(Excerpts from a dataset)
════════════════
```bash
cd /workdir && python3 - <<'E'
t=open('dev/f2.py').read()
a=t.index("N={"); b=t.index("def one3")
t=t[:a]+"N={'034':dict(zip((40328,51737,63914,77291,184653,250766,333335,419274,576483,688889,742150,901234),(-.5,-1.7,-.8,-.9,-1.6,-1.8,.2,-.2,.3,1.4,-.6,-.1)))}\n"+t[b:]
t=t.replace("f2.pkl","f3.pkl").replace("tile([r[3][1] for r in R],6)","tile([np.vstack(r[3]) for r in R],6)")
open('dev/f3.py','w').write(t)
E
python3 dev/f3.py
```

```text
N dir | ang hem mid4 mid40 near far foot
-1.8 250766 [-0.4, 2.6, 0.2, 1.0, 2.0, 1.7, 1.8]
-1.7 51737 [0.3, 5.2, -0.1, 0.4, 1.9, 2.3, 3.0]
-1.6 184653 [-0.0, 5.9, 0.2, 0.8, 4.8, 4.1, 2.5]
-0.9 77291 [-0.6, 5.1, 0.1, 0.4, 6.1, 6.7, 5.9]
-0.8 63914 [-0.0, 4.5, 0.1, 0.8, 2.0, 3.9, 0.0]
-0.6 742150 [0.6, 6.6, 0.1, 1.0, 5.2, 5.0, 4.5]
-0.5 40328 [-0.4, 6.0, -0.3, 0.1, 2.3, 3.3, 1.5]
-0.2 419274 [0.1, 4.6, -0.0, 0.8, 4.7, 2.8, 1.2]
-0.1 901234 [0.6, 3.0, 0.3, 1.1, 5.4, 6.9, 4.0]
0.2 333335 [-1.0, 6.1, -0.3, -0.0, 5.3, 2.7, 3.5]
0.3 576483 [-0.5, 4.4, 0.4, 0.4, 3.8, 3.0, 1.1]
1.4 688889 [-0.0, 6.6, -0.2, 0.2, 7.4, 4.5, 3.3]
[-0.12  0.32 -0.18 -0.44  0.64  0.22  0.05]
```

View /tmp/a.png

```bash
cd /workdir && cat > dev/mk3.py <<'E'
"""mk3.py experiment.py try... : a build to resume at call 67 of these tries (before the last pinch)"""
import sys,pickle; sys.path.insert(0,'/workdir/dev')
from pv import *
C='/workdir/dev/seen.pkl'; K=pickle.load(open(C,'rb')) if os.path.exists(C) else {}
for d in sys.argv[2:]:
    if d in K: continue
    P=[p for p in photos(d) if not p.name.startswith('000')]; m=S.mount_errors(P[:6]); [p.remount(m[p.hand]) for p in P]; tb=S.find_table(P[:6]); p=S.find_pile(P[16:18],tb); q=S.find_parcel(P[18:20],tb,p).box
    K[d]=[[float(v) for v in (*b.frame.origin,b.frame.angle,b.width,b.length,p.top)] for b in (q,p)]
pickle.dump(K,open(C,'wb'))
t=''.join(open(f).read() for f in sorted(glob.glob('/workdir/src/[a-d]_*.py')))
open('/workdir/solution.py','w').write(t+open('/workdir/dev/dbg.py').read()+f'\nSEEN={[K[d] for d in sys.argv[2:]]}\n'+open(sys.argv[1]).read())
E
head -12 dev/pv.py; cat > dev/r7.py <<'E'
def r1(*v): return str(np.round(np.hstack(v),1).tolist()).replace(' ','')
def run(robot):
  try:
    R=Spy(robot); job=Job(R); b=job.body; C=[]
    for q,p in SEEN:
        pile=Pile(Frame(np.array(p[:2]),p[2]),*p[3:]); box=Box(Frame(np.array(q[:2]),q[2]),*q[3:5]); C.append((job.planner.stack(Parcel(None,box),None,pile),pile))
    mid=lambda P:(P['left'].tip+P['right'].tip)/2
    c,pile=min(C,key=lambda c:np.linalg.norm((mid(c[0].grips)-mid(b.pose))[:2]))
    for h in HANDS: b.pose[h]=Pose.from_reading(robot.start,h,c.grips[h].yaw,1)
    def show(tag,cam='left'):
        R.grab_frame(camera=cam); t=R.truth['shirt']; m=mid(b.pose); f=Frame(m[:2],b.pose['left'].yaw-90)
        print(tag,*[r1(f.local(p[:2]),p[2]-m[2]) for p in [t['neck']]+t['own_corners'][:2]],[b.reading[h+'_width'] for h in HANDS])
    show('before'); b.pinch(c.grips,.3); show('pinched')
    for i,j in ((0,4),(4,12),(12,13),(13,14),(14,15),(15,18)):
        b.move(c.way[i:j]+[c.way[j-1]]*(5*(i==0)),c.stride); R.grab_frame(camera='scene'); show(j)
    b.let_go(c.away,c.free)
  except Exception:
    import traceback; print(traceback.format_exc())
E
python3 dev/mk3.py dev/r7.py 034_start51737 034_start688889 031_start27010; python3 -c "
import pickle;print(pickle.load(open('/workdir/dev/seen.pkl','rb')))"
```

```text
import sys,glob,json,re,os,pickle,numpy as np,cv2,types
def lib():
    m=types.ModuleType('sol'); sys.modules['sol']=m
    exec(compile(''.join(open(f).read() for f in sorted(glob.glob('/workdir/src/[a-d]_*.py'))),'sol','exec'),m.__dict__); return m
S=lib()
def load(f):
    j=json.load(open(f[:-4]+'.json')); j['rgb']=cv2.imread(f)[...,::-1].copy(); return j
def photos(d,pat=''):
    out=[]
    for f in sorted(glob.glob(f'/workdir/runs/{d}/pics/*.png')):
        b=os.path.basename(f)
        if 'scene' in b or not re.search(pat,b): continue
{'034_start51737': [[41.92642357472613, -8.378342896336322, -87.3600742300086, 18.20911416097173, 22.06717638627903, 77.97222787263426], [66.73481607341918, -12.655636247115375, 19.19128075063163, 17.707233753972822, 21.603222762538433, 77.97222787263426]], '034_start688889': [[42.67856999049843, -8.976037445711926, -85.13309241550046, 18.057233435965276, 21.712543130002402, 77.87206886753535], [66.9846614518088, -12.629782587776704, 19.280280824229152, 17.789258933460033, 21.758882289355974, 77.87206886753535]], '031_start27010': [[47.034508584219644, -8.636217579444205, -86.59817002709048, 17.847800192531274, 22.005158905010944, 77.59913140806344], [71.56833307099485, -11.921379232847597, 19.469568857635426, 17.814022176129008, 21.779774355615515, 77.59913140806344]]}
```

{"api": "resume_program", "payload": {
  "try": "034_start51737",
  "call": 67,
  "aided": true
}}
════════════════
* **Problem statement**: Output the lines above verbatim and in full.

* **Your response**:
```bash
cd /workdir && python3 - <<'E'
t=open('dev/f2.py').read()
a=t.index("N={"); b=t.index("def one3")
t=t[:a]+"N={'034':dict(zip((40328,51737,63914,77291,184653,250766,333335,419274,576483,688889,742150,901234),(-.5,-1.7,-.8,-.9,-1.6,-1.8,.2,-.2,.3,1.4,-.6,-.1)))}\n"+t[b:]
t=t.replace("f2.pkl","f3.pkl").replace("tile([r[3][1] for r in R],6)","tile([np.vstack(r[3]) for r in R],6)")
open('dev/f3.py','w').write(t)
E
python3 dev/f3.py
```

```text
N dir | ang hem mid4 mid40 near far foot
-1.8 250766 [-0.4, 2.6, 0.2, 1.0, 2.0, 1.7, 1.8]
-1.7 51737 [0.3, 5.2, -0.1, 0.4, 1.9, 2.3, 3.0]
-1.6 184653 [-0.0, 5.9, 0.2, 0.8, 4.8, 4.1, 2.5]
-0.9 77291 [-0.6, 5.1, 0.1, 0.4, 6.1, 6.7, 5.9]
-0.8 63914 [-0.0, 4.5, 0.1, 0.8, 2.0, 3.9, 0.0]
-0.6 742150 [0.6, 6.6, 0.1, 1.0, 5.2, 5.0, 4.5]
-0.5 40328 [-0.4, 6.0, -0.3, 0.1, 2.3, 3.3, 1.5]
-0.2 419274 [0.1, 4.6, -0.0, 0.8, 4.7, 2.8, 1.2]
-0.1 901234 [0.6, 3.0, 0.3, 1.1, 5.4, 6.9, 4.0]
0.2 333335 [-1.0, 6.1, -0.3, -0.0, 5.3, 2.7, 3.5]
0.3 576483 [-0.5, 4.4, 0.4, 0.4, 3.8, 3.0, 1.1]
1.4 688889 [-0.0, 6.6, -0.2, 0.2, 7.4, 4.5, 3.3]
[-0.12  0.32 -0.18 -0.44  0.64  0.22  0.05]
```

View /tmp/a.png

```bash
cd /workdir && cat > dev/mk3.py <<'E'
"""mk3.py experiment.py try... : a build to resume at call 67 of these tries (before the last pinch)"""
import sys,pickle; sys.path.insert(0,'/workdir/dev')
from pv import *
C='/workdir/dev/seen.pkl'; K=pickle.load(open(C,'rb')) if os.path.exists(C) else {}
for d in sys.argv[2:]:
    if d in K: continue
    P=[p for p in photos(d) if not p.name.startswith('000')]; m=S.mount_errors(P[:6]); [p.remount(m[p.hand]) for p in P]; tb=S.find_table(P[:6]); p=S.find_pile(P[16:18],tb); q=S.find_parcel(P[18:20],tb,p).box
    K[d]=[[float(v) for v in (*b.frame.origin,b.frame.angle,b.width,b.length,p.top)] for b in (q,p)]
pickle.dump(K,open(C,'wb'))
t=''.join(open(f).read() for f in sorted(glob.glob('/workdir/src/[a-d]_*.py')))
open('/workdir/solution.py','w').write(t+open('/workdir/dev/dbg.py').read()+f'\nSEEN={[K[d] for d in sys.argv[2:]]}\n'+open(sys.argv[1]).read())
E
head -12 dev/pv.py; cat > dev/r7.py <<'E'
def r1(*v): return str(np.round(np.hstack(v),1).tolist()).replace(' ','')
def run(robot):
  try:
    R=Spy(robot); job=Job(R); b=job.body; C=[]
    for q,p in SEEN:
        pile=Pile(Frame(np.array(p[:2]),p[2]),*p[3:]); box=Box(Frame(np.array(q[:2]),q[2]),*q[3:5]); C.append((job.planner.stack(Parcel(None,box),None,pile),pile))
    mid=lambda P:(P['left'].tip+P['right'].tip)/2
    c,pile=min(C,key=lambda c:np.linalg.norm((mid(c[0].grips)-mid(b.pose))[:2]))
    for h in HANDS: b.pose[h]=Pose.from_reading(robot.start,h,c.grips[h].yaw,1)
    def show(tag,cam='left'):
        R.grab_frame(camera=cam); t=R.truth['shirt']; m=mid(b.pose); f=Frame(m[:2],b.pose['left'].yaw-90)
        print(tag,*[r1(f.local(p[:2]),p[2]-m[2]) for p in [t['neck']]+t['own_corners'][:2]],[b.reading[h+'_width'] for h in HANDS])
    show('before'); b.pinch(c.grips,.3); show('pinched')
    for i,j in ((0,4),(4,12),(12,13),(13,14),(14,15),(15,18)):
        b.move(c.way[i:j]+[c.way[j-1]]*(5*(i==0)),c.stride); R.grab_frame(camera='scene'); show(j)
    b.let_go(c.away,c.free)
  except Exception:
    import traceback; print(traceback.format_exc())
E
python3 dev/mk3.py dev/r7.py 034_start51737 034_start688889 031_start27010; python3 -c "
import pickle;print(pickle.load(open('/workdir/dev/seen.pkl','rb')))"
```

```text
import sys,glob,json,re,os,pickle,numpy as np,cv2,types
def lib():
    m=types.ModuleType('sol'); sys.modules['sol']=m
    exec(compile(''.join(open(f).read() for f in sorted(glob.glob('/workdir/src/[a-d]_*.py'))),'sol','exec'),m.__dict__); return m
S=lib()
def load(f):
    j=json.load(open(f[:-4]+'.json')); j['rgb']=cv2.imread(f)[...,::-1].copy(); return j
def photos(d,pat=''):
    out=[]
    for f in sorted(glob.glob(f'/workdir/runs/{d}/pics/*.png')):
        b=os.path.basename(f)
        if 'scene' in b or not re.search(pat,b): continue
{'034_start51737': [[41.92642357472613, -8.378342896336322, -87.3600742300086, 18.20911416097173, 22.06717638627903, 77.97222787263426], [66.73481607341918, -12.655636247115375, 19.19128075063163, 17.707233753972822, 21.603222762538433, 77.97222787263426]], '034_start688889': [[42.67856999049843, -8.976037445711926, -85.13309241550046, 18.057233435965276, 21.712543130002402, 77.87206886753535], [66.9846614518088, -12.629782587776704, 19.280280824229152, 17.789258933460033, 21.758882289355974, 77.87206886753535]], '031_start27010': [[47.034508584219644, -8.636217579444205, -86.59817002709048, 17.847800192531274, 22.005158905010944, 77.59913140806344], [71.56833307099485, -11.921379232847597, 19.469568857635426, 17.814022176129008, 21.779774355615515, 77.59913140806344]]}
```

{"api": "resume_program", "payload": {
  "try": "034_start51737",
  "call": 67,
  "aided": true
}}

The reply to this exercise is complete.